Why Being a Tour Manager Is Like Running a Startup


The title may be a little tongue-in-cheek, but looking back, I found there are many similarities between being a tour manager and a startup founder.

Between 2001 and 2004, I was a freelance tour manager for a good number of bands from the US, Canada and Germany. I spent these 3 years on European highways and in live-music venues all across the continent.

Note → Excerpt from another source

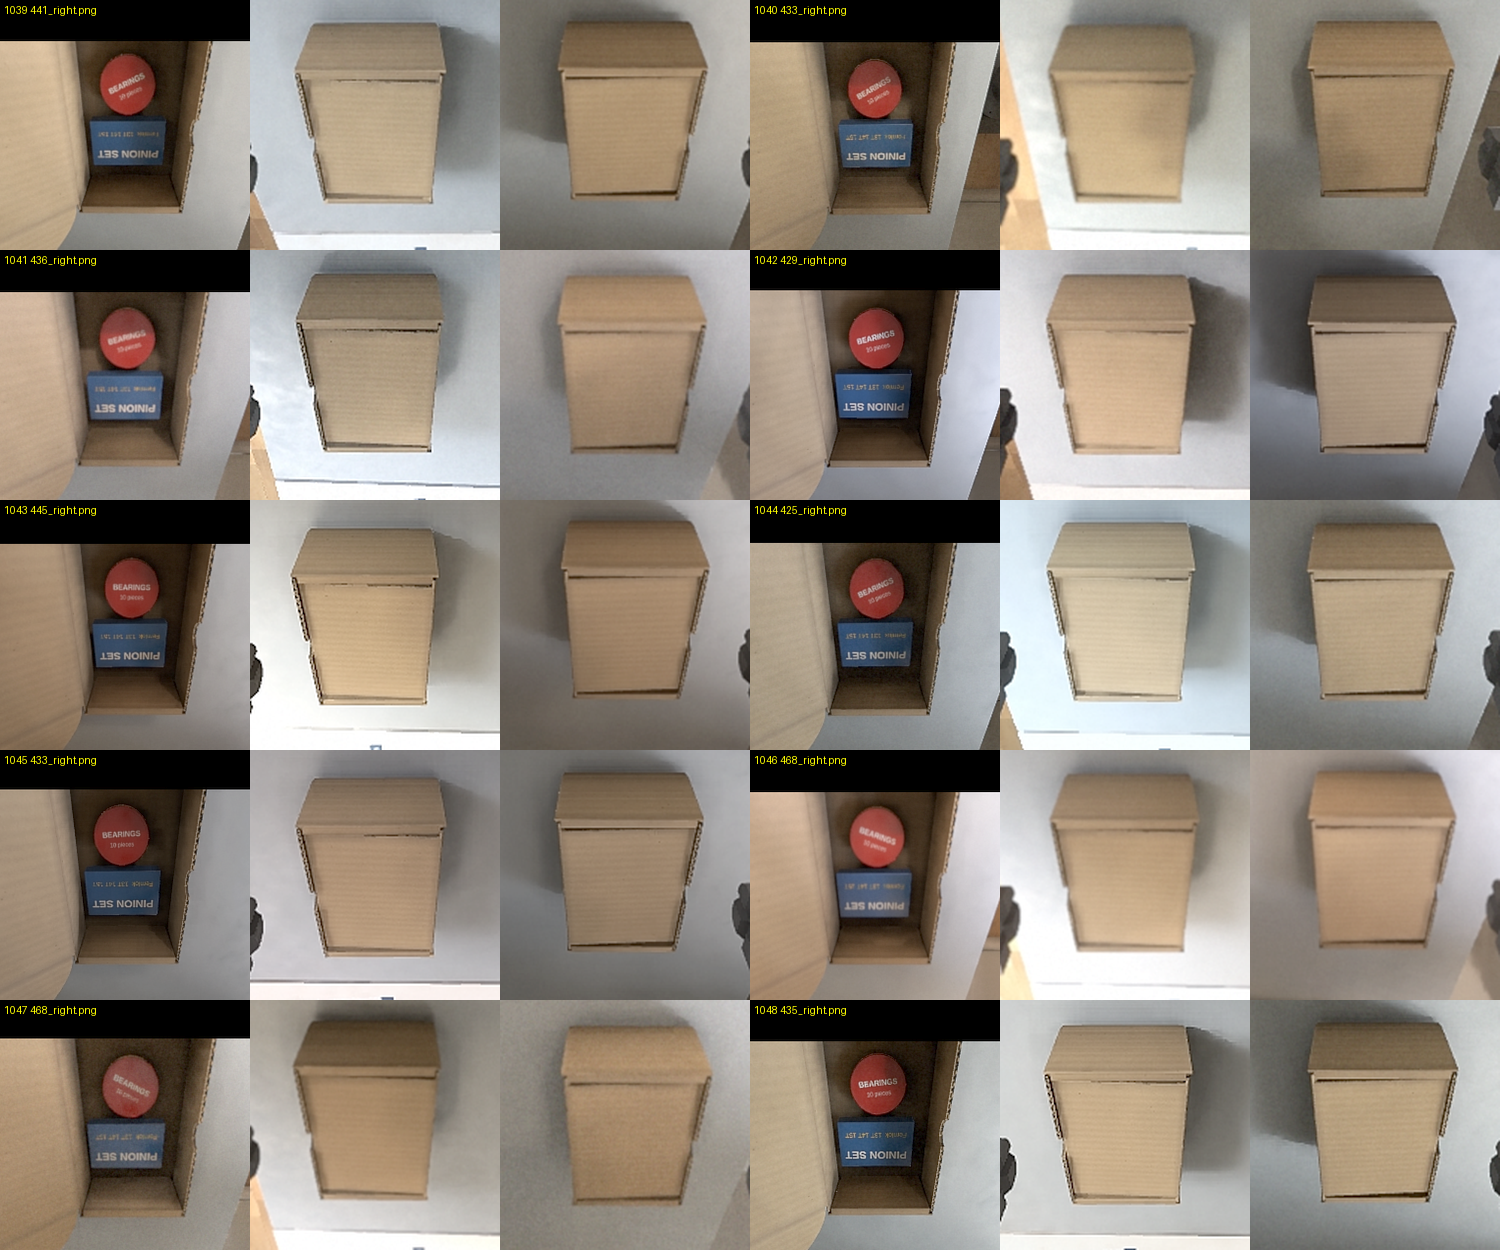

Each tour meant running a startup, some for only a short time, others for more than two months straight.

Let me start by comparing the people involved in the organization of a tour and the people involved in a startup, let’s call them:


  • The band: founders / product folks
  • Fans: users
  • Tour manager: CEO / CFO
  • Tour agent / manager: Board of Directors
  • Crew: the team
  • Press: well, the press


  • Festivals: TechCrunch50

(I’ve put additional roles between brackets below)


While I never really liked to use the word product to describe something related to music (album, single, band), it works best for our comparison.

The band is the most important actor in our play. You can have everything sorted out and organized, your plan in place and you’ve involved the best people you know. But, if the band and their songs suck and nobody likes it, pretty much nobody will show up and pay and you will fail.

Just like with any web startup (your product is your marketing), if you’re a great & remarkable band that has managed to grow a passionate fan base around you, people will pay to see you play and if they think you’ve done a kick-ass job, they will most probably buy your merchandise after you finish playing.

If you manage to put people in awe, best chances are you’re going to be a winner.

Problem / Solution

That one’s easy: bands create music and want people to hear it. Fans want to experience their music in an intimate way and spend a memorable night. The solution: they leave for tour to go where their fans (users) are. Tours also mean considerably higher direct revenues for bands, through fees and merchandise sales.


Like for any startup, the people in your team are key. Your sound engineer (senior developer or system admin) will need to be the best you can get but at the same time, he’ll need to fit in socially (those of you familiar with sound engineers or developers for that matter, will know what I mean). The engineer will need to ‘read’ the bands sound and will deal with a good number of 500, 503 and 400 errors caused by local conditions and equipment.

Your merchandiser needs to be reliable, trustworthy, and great with numbers (marketer). If all goes well, she will be responsible for bringing in significant additional revenues. She will also be in direct contact with a good numbers of fans so in a way, that makes her your community manager and is a great liaison between the band and the fans.

You’ll probably have a guitar or/and drum tech (designer/developer) joining you on the road. A tech is responsible for the bands equipment, executes sound check and generally makes sure everything runs smoothly during the set. She’ll also supervise load-out and never leaves anything behind.

This is the trickiest part: the local promoter (affiliate partner). You rely on local promoters and that’s where things can go wrong. If you’re on a fixed-deal night, you should be alright but being on a percentage-night things can get get messy since that requires you to balance being in control and at the same time not coming across as an asshole. Sometimes you’ll need to argue over rider items or you may need someone to run some errands for you. I found this to be the hardest part because that’s were someone could screw you over big time. And believe me, some will try it, I’ve seen and heard it happen too many times. On a positive note: I’ve met a lot of great locals to work with and have remained friends with some of them until today.

Vision / Mission

Setting the agenda here: what goal do you want to achieve with the tour (promotional tour, festivals, showcases, etc) and what do you need to succeed: venue type, venue capacity, merchandise design, pre-sale ticket vendors, additional/specific staff etc.

This is also were the band/label manager and tour agent comes in (Board of Directors). They most probably will not travel with you but will act as advisers and control your work from the distance (fixed fees, projected merchandise revenues, pre-sales, etc) and connect you with the folks you need.

So what about the tour manager?

He runs the whole party, makes sure everyone and everything is in place and on time. He deals with the press (gueslist anyone?), local promoters, touring staff, fans, last-minute problems. He carries band-aids, cough medicine, sharpies, calling cards and portable printers. He collects fees and distributes per diems. He’s the first one to wake up and the last one to fall asleep. He discovers the weirdest bars (only because he’s on the quest to find the missing singer at 4am after the show) and is a safe driver. He knows his way around and if he doesn’t, he will find is way around.

So what are the key things I’ve learned?

Being flexible, persistent and trying to deal with stress and no-sleep, taking responibility and trying to manage that multi-tasking thing.

Wasn’t always easy, during some days it was easier to call-up these abilities than others but all in all it was a fantastic experience.